Recientemente, viajaba en mi coche solo. En el asiento del copiloto llevaba una bolsa con algunas cosas dispares, entre las que había varios huevos duros, que yo mismo había hervido esa misma mañana. No viene al caso explicar otros pormenores. Lo cierto es que a mitad de viaje –no sé por qué– comencé a pensar en los huevos duros y, aunque no tenía hambre, me entraron ganas de comerme uno. Estiré el brazo, rebusqué en la bolsa y saqué uno de color café con leche.
Si me detenía en un área de servicio para comerlo, iba a perder mucho tiempo, así que decidí hacerlo dentro del coche. El problema principal, como todo el mundo podrá imaginar, era pelarlo, pues no estaba dispuesto a introducirlo en mi boca con la cáscara. Me dije que tenía que ser un conductor responsable y, por eso, una de mis manos debería estar siempre en el volante y mi vista fija en la carretera. Por consiguiente, solo me quedaba pelar el huevo con la otra mano.
Me imaginé al helicóptero de la guardia civil grabándome desde las alturas y mi imagen saliendo en los telediarios como ejemplo insólito de conductor imprudente. “Imprudente, nunca”, me repetía sin soltar el volante ni una sola vez y fijando mi atención en la autovía.
Reconozco que fue casi milagroso pelar el huevo duro con una sola mano y, además, mantener las cáscaras rotas en la concavidad de la palma.

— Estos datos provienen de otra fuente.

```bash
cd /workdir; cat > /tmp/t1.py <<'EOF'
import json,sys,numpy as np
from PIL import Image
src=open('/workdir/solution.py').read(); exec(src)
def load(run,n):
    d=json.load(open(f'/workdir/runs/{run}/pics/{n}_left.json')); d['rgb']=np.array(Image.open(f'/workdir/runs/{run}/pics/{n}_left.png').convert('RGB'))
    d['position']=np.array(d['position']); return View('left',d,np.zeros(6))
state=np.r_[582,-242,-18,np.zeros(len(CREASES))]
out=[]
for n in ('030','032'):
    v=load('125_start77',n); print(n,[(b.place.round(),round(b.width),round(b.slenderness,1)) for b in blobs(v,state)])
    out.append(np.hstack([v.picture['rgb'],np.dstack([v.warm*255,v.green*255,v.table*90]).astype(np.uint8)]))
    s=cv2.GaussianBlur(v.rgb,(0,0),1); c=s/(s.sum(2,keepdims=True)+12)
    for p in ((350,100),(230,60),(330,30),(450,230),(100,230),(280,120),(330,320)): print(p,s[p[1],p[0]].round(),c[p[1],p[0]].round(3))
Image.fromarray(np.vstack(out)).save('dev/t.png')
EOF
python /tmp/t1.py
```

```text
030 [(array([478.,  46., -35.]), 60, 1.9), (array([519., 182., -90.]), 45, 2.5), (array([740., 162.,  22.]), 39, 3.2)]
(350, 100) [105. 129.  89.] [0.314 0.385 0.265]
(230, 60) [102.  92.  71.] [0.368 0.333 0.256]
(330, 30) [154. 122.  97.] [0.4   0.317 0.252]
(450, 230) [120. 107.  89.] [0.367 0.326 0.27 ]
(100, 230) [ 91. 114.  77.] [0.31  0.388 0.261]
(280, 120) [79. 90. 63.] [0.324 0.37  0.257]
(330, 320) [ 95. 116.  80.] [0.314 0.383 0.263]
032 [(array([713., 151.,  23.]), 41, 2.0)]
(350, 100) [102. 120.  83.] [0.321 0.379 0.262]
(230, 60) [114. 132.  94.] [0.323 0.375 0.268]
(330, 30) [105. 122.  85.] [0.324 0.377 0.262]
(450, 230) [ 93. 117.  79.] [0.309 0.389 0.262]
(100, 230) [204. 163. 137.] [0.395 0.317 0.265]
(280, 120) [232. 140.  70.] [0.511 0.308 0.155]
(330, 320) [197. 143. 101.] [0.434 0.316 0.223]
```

Lo alcé entre mis dedos y entonces lo engullí –al estilo de Paul Newman en “La leyenda del indomable”. Tenía el sabor y la textura inconfundible de los huevos duros, pero a mí, no sé por qué, me supo a gloria, a pesar de que tuve que escupir algún trocito de cáscara que había quedado pegado.
Entonces caí en la cuenta de que en la mano llevaba toda la cáscara del huevo. ¿Qué hacer con ella? Pensé que una cáscara de huevo era biodegradable, no contaminante y su pequeño tamaño la haría imperceptible, así que la trituré entre mis dedos todo lo que pude, para que los trozos fueran aun más pequeños, y bajé el cristal de la ventanilla. A continuación, saqué el brazo, manteniendo la mano cerrada. Miré por el espejo retrovisor y me cercioré de que no venía ningún coche detrás. Entonces abrí la mano.
Solo puedo añadir que los trocitos de la cáscara del huevo duro entraron por la ventanilla del coche como pequeños proyectiles inofensivos. Sacudí mi mano como pude y subí de inmediato el cristal. Pero ya era tarde. Han pasado dos semanas, he limpiado el coche por dentro, pero no hay día en que aparezca algún pedacito de cáscara entre los asientos, en las alfombrillas, en el salpicadero… ¡Horror! A veces pienso que no me comí un solo huevo duro, sino que me zampé docena y media.